Stock split at ecig, share passes dime

At yesterday’s stockholders meeting, the assembled shareholders of the Electronic Cigarettes International Group (which trades over the counter as ECIG Ltd.) approved the stock split proposed a few months ago by management. More than 84% of the company’s investors approved the measure, which will mean that the number of shares held by each of them will rise, while dollar amounts owned will remain the same. The immediate result of the action was an increase in stock price to more than $0.11, up from a precarious low of about $0.03 a month or so ago.

The company has been an object of fascination for market watchers during the past year, engaging in vigorous expansion (and acquiring a daunting debt load) before entering a dizzying nosedive in stock value at year’s end. New brass has made changes, reassured creditors, and reorganized plans to handle its considerable debt load, and the proposed share price split was part of that set of changes. It looks like it’s working.

It seems as though the Michigan-based firm is bidding for a position as the leading non-tobacco force in the vaping supplies industry. In 2012, Big Tobacco muscled in on the industry, which it had initially opposed as a drain on its customer base. Changing strategies from opposition to co-option, cigarette makers dominated the industry’s sales charts for a couple of years, relying on their loyal customer base and their entrenched distribution networks. Buyouts of independent companies like Blu, GreenSmoke, and Dragonite fueled this strategy, along with in-house development of Big Tobacco e-cigs such as Vuse, Vype, Puritane, and MarkTen.
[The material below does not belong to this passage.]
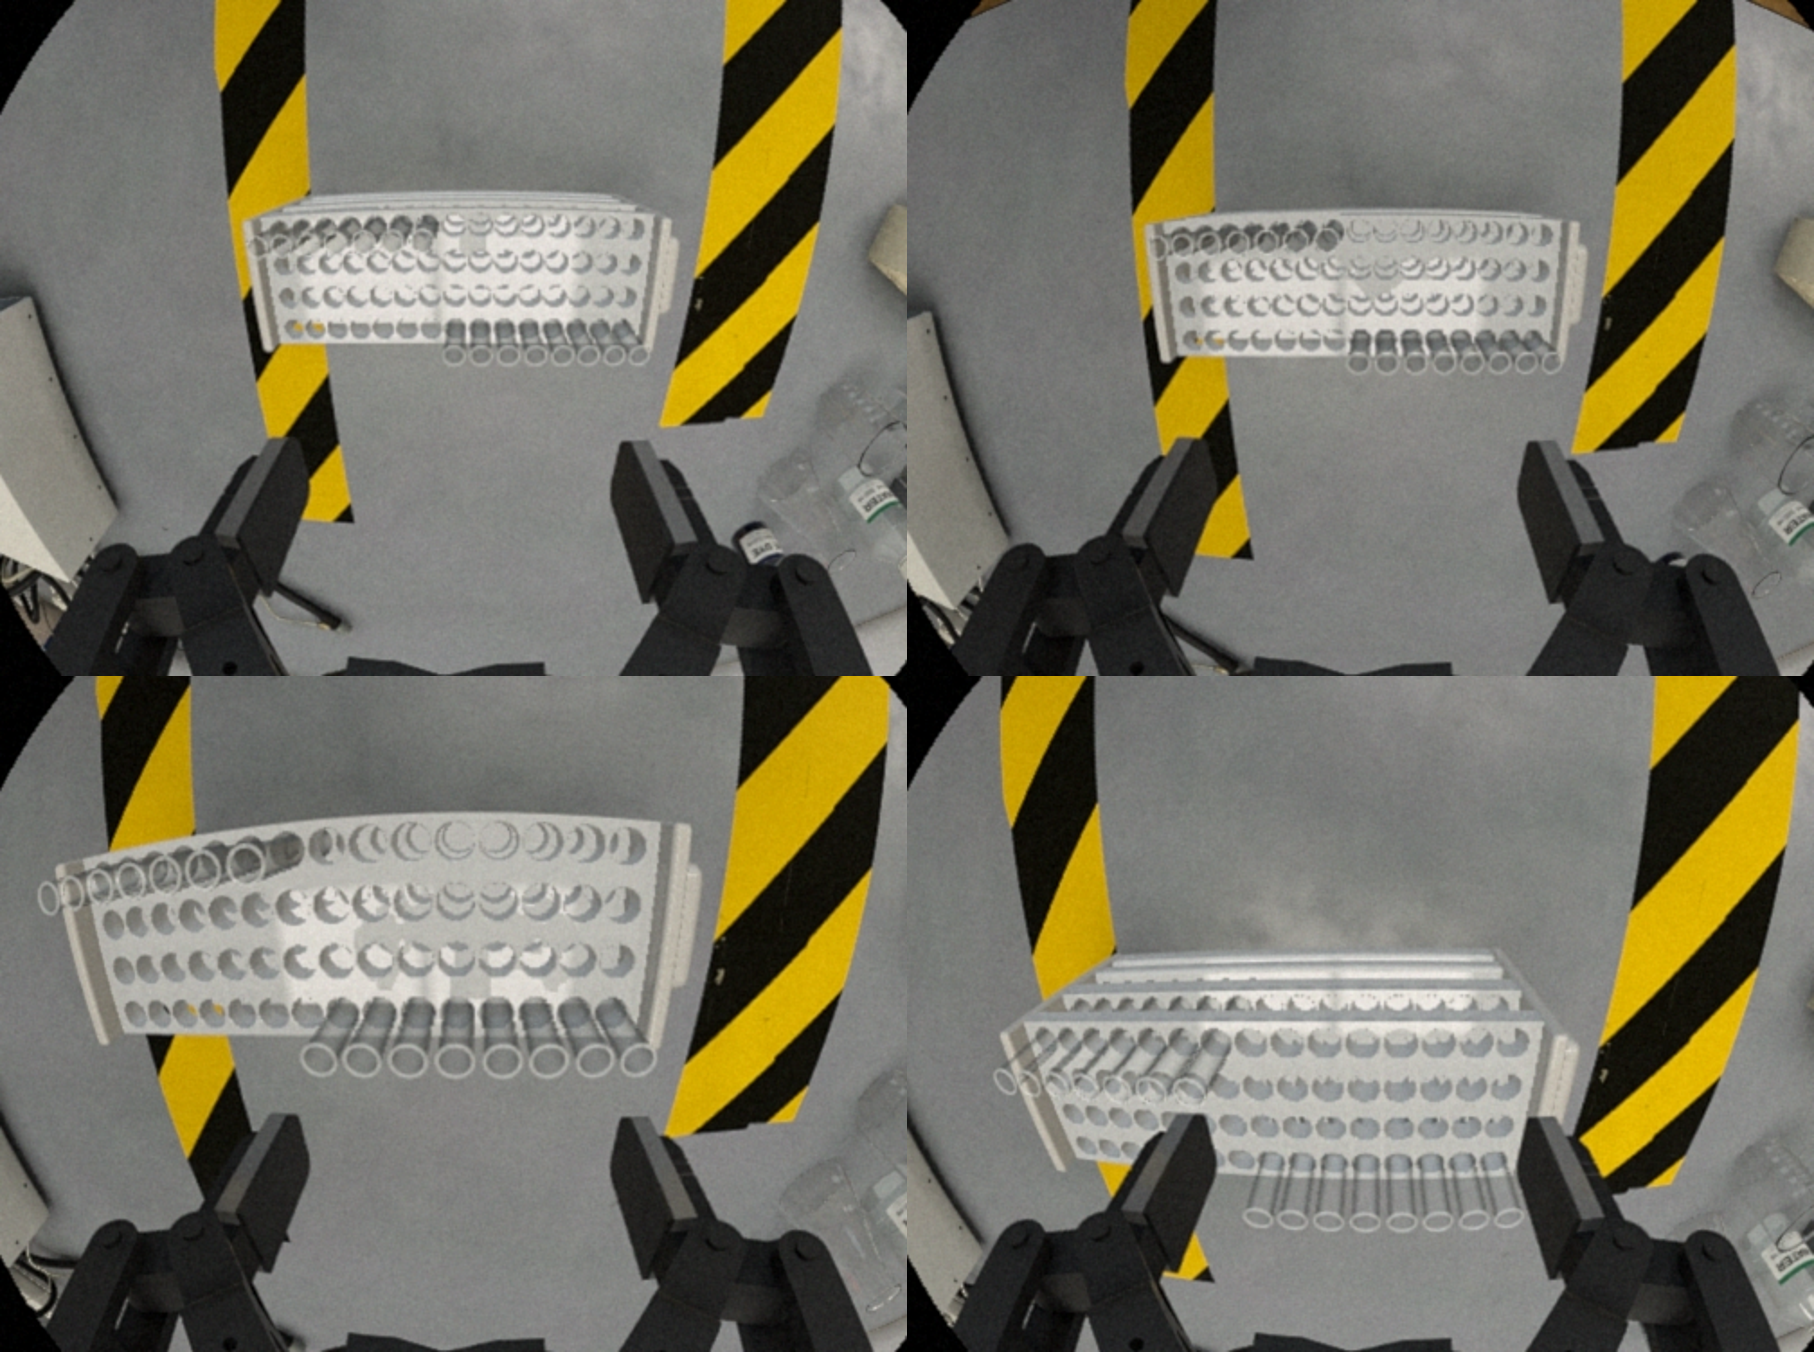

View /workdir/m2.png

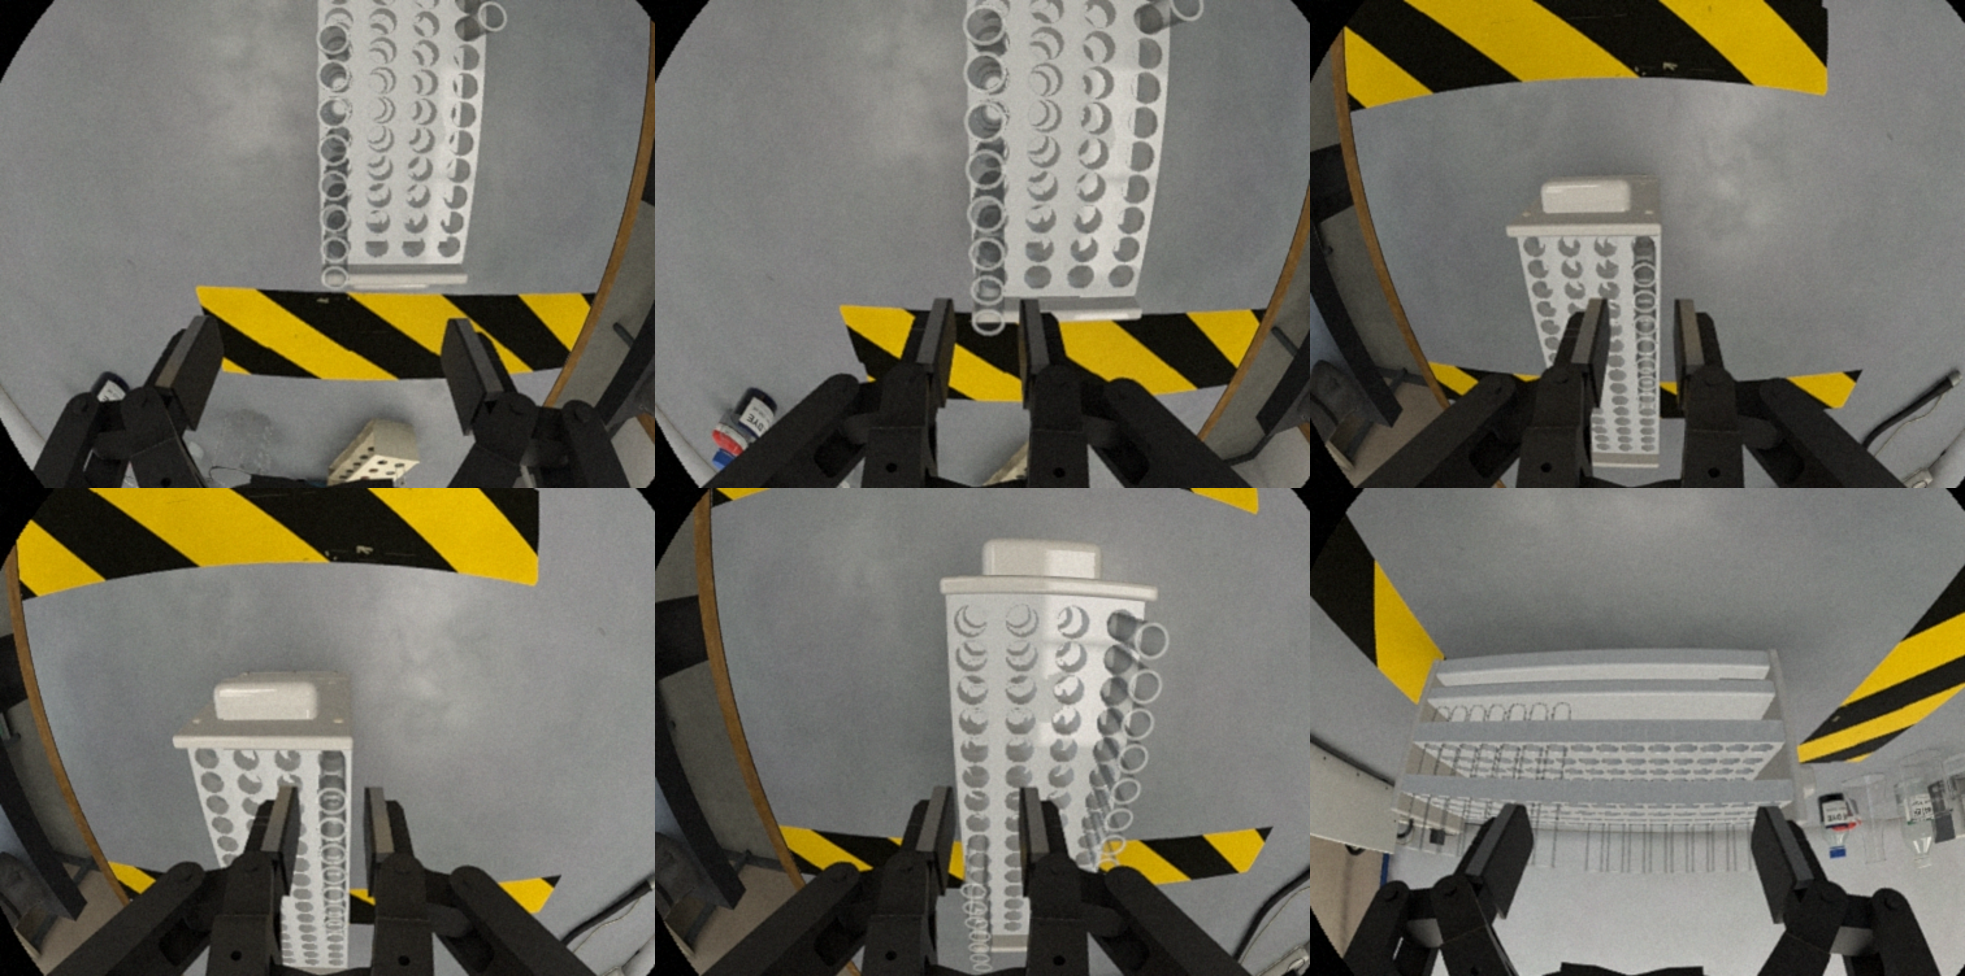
At that time, the future ECIG Ltd. was just little Victory E-cigs, one of a host of fledgling startups in the nascent industry. In 2014 it started muscling up, merging with FIN’s premium brand and buying the rising British firm Vapestick, with the result that the new conglomerate moved assertively into UK and continental markets. They also established distribution agreements with hypermarket chains that possess worldwide clout. None of this came cheaply, of course, and shareholders gasped with sticker-shock, even as they held on for dear life during a hair-raising free-fall on the stock market, from a share price of about $20 a year ago, to under a nickel last month. Everyone seems to be breathing easier now.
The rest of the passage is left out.